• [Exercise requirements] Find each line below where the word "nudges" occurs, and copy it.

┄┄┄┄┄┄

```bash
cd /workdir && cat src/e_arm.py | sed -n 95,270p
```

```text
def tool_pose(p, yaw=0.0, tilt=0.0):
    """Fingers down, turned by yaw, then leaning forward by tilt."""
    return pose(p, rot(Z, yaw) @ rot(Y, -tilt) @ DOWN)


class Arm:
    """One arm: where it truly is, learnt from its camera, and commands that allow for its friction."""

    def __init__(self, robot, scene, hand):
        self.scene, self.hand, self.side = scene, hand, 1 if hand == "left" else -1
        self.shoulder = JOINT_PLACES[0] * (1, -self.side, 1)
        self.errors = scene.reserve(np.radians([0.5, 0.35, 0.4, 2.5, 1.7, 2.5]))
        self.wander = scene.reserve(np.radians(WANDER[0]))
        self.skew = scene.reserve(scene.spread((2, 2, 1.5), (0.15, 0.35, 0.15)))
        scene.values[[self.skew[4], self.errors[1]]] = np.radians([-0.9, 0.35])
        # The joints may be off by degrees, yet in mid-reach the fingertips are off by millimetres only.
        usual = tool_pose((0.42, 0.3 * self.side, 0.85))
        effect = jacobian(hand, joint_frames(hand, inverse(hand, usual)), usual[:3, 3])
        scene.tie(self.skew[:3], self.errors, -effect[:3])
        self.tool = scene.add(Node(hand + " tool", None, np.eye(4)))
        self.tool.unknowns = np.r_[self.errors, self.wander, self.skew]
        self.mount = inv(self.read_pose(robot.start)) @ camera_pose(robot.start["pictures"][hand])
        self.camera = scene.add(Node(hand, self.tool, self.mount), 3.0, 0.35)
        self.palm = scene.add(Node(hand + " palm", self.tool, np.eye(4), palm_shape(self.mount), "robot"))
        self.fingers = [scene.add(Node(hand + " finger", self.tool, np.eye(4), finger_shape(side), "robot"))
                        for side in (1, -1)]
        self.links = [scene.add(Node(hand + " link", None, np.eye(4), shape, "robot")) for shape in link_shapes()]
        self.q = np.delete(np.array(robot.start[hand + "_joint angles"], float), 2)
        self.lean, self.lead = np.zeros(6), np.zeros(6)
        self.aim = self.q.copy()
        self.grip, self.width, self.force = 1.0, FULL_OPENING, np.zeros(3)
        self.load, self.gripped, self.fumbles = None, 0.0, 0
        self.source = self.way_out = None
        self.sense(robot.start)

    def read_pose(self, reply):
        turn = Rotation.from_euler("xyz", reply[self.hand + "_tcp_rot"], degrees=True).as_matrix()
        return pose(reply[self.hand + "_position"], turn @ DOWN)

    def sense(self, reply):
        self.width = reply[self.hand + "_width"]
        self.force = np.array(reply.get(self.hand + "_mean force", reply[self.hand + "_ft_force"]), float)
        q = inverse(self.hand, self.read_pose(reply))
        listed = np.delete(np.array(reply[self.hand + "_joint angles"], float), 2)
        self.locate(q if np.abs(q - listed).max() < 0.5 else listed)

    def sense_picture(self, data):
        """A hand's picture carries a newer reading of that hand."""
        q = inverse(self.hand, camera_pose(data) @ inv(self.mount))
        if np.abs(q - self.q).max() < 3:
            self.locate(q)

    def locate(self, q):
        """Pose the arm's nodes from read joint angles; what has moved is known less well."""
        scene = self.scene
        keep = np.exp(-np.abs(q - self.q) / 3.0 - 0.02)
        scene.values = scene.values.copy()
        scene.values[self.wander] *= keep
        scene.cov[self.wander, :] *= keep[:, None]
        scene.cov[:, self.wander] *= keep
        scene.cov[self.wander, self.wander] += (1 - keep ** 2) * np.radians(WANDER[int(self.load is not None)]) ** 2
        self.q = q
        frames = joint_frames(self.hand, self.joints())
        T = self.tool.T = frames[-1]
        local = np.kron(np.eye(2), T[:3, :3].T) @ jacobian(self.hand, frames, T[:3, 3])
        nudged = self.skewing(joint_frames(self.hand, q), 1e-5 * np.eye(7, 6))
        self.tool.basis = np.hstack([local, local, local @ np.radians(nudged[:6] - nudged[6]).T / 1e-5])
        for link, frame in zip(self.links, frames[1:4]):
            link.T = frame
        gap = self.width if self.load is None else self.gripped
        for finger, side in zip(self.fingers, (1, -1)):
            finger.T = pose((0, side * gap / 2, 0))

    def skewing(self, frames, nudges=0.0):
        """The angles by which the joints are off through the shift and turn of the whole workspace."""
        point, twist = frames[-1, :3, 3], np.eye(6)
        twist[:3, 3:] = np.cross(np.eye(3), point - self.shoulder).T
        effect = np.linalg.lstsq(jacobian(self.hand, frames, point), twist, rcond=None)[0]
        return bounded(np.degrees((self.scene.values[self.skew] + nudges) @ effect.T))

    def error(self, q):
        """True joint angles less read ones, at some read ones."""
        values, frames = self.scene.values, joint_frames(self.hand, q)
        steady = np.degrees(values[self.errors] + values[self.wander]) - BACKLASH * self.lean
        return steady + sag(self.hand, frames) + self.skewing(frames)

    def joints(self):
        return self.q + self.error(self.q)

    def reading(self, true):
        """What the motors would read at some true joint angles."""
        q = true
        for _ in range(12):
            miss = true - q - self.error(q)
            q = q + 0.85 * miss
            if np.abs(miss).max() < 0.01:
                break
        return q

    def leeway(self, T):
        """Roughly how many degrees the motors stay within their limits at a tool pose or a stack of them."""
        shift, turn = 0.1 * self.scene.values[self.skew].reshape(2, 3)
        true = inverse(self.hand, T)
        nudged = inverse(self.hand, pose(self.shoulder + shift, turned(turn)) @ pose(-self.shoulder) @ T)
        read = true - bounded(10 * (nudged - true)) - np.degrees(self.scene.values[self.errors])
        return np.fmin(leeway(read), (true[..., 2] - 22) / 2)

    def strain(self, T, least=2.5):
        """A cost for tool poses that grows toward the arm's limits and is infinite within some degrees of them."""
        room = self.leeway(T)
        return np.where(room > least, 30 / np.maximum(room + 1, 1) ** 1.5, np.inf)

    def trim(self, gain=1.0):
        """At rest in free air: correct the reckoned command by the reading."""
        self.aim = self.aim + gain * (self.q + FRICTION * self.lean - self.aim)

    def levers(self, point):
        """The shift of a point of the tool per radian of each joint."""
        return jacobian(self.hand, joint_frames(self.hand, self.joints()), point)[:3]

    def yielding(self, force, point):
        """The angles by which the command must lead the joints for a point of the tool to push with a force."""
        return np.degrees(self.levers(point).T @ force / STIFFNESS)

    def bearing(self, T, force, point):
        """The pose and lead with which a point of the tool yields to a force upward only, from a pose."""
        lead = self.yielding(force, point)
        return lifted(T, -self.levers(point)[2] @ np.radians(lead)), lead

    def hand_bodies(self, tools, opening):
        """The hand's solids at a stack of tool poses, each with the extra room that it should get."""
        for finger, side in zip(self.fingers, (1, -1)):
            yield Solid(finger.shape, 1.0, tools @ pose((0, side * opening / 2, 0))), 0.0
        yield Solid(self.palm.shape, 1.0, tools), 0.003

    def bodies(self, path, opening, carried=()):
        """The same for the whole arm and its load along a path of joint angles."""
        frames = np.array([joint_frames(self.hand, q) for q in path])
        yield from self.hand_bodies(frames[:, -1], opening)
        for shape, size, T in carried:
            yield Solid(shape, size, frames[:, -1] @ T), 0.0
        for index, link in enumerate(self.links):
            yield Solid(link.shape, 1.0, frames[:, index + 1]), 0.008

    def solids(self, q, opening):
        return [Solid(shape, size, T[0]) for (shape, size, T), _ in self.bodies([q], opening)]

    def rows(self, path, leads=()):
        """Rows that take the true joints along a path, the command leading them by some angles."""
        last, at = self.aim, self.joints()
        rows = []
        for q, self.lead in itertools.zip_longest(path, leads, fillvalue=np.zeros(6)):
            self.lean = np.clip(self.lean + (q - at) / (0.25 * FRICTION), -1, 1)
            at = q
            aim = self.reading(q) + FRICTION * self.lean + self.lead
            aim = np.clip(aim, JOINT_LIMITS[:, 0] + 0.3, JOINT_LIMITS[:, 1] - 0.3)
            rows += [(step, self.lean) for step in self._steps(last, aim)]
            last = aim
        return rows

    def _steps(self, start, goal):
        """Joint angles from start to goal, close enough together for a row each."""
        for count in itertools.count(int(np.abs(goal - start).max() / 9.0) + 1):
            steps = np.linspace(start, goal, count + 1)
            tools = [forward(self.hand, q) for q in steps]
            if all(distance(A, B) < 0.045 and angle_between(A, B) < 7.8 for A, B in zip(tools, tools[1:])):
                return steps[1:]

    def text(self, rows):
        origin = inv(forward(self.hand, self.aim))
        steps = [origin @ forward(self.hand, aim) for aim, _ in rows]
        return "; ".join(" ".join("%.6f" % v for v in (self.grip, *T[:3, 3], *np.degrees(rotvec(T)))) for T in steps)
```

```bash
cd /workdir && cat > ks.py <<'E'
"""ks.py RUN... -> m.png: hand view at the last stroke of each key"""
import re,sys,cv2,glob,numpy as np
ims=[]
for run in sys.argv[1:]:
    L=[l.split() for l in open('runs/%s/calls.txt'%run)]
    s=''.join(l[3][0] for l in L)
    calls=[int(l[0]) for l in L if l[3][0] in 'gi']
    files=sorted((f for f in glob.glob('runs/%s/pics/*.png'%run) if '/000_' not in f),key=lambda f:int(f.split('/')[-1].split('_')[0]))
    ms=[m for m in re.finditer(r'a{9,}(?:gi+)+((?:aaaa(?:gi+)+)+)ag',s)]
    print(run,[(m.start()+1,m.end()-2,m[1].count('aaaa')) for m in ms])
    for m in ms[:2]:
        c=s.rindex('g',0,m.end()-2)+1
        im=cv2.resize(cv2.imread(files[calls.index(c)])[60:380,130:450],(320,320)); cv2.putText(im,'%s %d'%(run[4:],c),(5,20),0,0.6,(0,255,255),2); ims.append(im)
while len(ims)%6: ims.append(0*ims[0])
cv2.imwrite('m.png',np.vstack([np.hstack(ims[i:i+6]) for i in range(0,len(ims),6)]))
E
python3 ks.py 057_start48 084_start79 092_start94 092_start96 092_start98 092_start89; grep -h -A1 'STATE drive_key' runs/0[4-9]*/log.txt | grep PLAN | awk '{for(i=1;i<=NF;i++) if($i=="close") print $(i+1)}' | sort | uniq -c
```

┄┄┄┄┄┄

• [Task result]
    def skewing(self, frames, nudges=0.0):
        return bounded(np.degrees((self.scene.values[self.skew] + nudges) @ effect.T))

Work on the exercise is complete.